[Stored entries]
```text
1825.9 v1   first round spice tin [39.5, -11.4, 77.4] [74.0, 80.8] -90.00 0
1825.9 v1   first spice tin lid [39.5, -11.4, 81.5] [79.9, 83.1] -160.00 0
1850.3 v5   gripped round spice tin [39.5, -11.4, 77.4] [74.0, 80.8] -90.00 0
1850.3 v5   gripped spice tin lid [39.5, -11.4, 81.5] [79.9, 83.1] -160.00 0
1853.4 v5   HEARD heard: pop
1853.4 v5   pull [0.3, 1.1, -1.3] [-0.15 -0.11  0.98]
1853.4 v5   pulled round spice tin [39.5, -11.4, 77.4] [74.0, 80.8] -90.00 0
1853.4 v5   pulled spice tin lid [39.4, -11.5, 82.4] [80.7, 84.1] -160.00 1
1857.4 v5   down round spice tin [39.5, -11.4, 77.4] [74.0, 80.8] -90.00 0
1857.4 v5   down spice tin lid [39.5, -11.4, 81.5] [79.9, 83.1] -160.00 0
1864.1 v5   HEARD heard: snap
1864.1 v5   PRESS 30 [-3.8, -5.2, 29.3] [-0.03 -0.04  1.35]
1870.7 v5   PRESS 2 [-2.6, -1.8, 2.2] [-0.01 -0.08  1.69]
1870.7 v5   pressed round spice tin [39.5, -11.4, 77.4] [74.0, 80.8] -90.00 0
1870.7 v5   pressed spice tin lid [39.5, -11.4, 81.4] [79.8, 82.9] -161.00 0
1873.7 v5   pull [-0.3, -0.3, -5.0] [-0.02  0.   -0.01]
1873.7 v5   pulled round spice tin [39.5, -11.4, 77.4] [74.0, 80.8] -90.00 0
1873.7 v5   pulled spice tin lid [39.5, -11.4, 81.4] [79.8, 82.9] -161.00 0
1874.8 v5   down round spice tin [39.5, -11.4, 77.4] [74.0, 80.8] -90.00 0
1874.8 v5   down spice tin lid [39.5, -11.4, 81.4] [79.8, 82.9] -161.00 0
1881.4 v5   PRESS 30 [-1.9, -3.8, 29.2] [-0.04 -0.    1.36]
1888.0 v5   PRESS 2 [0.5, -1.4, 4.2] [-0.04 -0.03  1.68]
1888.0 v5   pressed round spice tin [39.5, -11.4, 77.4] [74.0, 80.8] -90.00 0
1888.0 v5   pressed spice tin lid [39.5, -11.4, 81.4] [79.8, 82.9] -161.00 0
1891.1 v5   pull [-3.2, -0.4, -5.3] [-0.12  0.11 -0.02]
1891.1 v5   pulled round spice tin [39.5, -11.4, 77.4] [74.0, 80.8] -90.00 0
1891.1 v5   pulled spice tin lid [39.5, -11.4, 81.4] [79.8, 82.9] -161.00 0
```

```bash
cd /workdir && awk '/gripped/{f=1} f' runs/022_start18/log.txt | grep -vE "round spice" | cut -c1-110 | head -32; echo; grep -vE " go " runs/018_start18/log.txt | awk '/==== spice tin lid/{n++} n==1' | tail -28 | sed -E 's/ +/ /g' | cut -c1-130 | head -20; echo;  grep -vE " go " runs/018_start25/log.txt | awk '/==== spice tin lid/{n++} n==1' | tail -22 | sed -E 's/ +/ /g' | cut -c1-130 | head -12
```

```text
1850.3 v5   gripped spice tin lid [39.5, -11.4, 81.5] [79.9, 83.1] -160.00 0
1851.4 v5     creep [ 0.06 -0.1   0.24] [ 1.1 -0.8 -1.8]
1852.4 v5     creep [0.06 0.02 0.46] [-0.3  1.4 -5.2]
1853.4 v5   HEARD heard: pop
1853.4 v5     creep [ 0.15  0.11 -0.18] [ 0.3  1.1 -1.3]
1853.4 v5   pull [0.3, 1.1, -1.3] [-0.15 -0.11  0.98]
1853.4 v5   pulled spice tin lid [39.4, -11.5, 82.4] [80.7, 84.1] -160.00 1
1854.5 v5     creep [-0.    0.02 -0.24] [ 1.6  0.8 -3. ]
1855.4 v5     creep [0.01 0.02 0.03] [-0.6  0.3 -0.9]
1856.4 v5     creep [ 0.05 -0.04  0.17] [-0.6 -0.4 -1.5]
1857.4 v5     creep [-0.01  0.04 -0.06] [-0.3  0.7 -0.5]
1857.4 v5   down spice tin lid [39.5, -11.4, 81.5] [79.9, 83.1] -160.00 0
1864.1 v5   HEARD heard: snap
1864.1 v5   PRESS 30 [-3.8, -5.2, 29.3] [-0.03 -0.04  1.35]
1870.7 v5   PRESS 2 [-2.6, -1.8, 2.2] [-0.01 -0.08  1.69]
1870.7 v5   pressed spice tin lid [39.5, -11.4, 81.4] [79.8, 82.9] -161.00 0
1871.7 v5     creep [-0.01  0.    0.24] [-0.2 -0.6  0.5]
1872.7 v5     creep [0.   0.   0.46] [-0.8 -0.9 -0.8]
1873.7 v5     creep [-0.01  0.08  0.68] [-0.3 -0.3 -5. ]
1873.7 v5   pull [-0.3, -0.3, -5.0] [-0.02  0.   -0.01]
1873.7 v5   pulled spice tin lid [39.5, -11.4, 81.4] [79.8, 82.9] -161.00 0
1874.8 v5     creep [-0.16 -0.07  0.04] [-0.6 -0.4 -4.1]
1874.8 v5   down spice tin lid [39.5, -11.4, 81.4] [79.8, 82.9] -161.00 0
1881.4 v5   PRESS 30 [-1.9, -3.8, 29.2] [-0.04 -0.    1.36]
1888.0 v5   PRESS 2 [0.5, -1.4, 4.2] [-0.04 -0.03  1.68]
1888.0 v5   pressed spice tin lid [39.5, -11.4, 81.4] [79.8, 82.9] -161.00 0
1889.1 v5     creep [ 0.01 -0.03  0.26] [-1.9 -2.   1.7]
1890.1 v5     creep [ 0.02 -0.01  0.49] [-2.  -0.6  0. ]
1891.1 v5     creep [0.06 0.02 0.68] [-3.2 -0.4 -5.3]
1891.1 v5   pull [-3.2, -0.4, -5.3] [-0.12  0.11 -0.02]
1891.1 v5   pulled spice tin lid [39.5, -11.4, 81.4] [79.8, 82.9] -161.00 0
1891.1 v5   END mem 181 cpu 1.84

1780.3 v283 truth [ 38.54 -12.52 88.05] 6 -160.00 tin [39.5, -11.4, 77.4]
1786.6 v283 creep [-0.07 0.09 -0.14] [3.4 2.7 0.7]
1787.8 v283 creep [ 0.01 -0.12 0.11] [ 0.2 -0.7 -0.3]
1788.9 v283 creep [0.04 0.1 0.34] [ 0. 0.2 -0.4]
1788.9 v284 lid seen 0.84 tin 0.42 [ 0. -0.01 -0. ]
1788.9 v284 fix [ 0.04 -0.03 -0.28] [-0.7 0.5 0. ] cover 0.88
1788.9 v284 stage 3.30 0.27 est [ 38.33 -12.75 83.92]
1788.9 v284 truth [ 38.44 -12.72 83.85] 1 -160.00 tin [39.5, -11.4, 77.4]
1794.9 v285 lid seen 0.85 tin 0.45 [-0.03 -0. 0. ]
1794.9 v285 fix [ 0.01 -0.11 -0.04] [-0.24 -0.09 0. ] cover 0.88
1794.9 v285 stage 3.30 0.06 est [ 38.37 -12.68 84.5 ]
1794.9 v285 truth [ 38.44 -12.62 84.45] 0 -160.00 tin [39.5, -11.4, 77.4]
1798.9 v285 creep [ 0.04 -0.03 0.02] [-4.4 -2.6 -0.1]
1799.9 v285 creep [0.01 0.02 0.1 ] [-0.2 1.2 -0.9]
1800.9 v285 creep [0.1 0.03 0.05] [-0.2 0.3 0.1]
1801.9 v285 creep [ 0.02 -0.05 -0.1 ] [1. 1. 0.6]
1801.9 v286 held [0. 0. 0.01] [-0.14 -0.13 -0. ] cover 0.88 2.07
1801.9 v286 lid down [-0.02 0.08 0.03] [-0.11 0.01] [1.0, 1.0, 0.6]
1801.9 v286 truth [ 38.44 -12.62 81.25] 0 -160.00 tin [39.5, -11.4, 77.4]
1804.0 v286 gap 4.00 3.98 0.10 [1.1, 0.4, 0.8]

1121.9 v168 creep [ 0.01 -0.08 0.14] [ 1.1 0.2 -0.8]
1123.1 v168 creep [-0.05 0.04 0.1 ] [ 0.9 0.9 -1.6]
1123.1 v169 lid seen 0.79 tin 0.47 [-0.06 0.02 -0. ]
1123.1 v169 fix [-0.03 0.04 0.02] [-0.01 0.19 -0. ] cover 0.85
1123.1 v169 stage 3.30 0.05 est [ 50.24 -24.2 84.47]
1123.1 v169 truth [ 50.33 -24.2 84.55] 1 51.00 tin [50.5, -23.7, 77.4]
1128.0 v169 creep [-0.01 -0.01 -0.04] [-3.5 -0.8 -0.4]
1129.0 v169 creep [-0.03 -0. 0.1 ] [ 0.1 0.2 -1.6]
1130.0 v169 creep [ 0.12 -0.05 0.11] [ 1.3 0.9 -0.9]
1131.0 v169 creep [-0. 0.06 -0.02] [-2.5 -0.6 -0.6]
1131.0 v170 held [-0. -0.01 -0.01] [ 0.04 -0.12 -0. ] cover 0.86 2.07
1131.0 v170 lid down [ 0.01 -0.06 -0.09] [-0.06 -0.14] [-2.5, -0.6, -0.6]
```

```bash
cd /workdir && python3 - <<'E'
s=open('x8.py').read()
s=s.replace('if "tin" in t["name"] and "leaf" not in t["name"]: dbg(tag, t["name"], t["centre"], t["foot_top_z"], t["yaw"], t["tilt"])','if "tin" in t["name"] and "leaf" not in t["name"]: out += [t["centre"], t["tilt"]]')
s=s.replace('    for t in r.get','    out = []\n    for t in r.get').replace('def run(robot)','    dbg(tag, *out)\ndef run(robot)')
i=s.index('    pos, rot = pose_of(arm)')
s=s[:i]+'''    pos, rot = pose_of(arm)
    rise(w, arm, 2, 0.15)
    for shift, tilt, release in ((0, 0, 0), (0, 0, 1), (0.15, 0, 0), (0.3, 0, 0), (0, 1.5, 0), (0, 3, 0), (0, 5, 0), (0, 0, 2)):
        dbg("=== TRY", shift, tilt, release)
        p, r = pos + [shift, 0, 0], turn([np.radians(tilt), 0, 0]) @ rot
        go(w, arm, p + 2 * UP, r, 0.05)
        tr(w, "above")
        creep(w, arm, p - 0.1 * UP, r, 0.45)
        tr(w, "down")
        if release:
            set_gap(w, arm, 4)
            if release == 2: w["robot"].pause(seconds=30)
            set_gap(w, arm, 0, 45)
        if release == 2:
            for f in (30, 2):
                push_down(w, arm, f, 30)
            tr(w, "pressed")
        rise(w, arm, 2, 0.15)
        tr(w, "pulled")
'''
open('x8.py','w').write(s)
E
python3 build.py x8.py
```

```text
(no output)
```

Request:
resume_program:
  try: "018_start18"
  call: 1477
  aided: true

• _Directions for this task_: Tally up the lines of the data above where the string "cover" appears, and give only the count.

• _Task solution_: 5